For us boys then, if anyone told us the future of cable technology and a 24-7 loop of endless shows, on what many then called the boob tube, we would have thought that it was pure science fiction and still in glorious black and white at that.

Every night, my younger brother and myself waited until each of the three TV stations had played the national anthem, which as many knew signaled the end of the day’s program schedule. That was also the signal for the two of us to go upstairs of our Mabini apartment and join our younger brothers who had gone to sleep much earlier because they were, by hierarchy, younger. After all, being in first and second years of high school, and older than they were, the two of us were proxy alphas. That meant, our two older siblings didn’t care much for TV and preferred late nights with friends at soirees and parties. 

So, the living room was left to us two, and we lorded over it while we watched all the shows, from detective and horror, from Hitchcock to music shows like the Monkees and such. Each ’70s night, despite school the next day, the two of us pretty much bled that old Zenith set dry, so to speak.

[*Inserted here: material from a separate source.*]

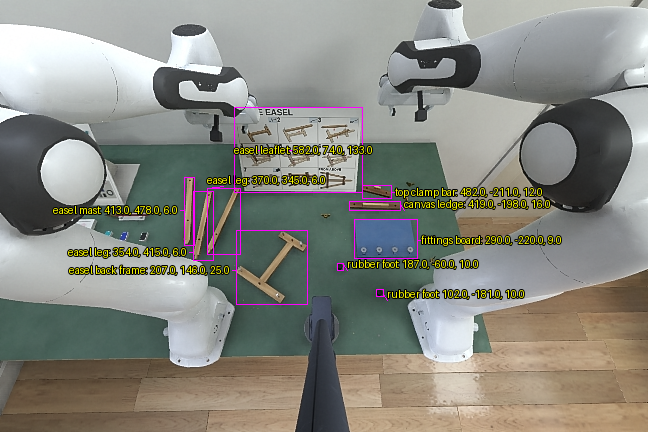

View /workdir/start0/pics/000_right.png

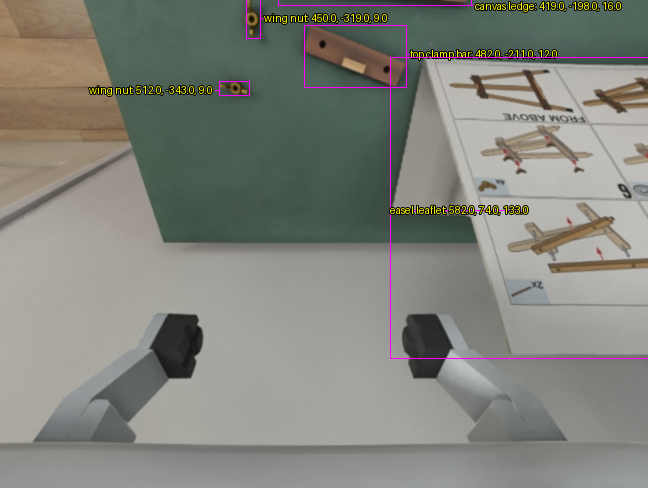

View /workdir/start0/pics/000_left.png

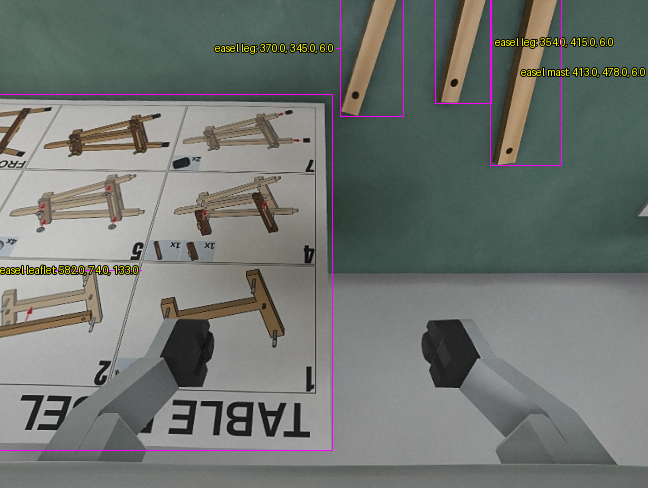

Then it happened during one particular closing time (on TV-13 I think it was). It had been just right after the national anthem (where they showed the flag and the fuzzy snow that followed), when the TV screen slowly filled up again and began to show (it felt like only for the two of us) a full hour of comedy which featured The Jack Benny Show! For the poor younger sets, it was the forerunner of such classics as Mr. Bean and others.

Alas, millennials of today can actually relate to what we have felt at the time. You might have just finished watching a Marvel movie. Then, just as you and your friends prepared to leave the movie house after the end credits, the cinema lights dim again and the screen brightens up to reveal a sneak preview of what’s to come or the next installment of the saga you have just watched. An extra treat indeed!

From that night on, until the time our family moved to the bajada mothership, whenever we watched TV and the station ID came on to end programming, we would calmly wait for a few minutes longer…and hoped that they would give us extra help. At that, we’d say to ourselves, “There might still be a Jack Benny.”

As for me, with those days long gone and my family finally free of TV at last, I still retain the idea of an extra treat as waiting at every corner. It has become my own little ray of hope during each end-of-the-day-programming kind of scenario or personal trial. The feeling is just simply, like no other. The screen on your life, once darkened, is suddenly bright again to reveal a new show. Lights!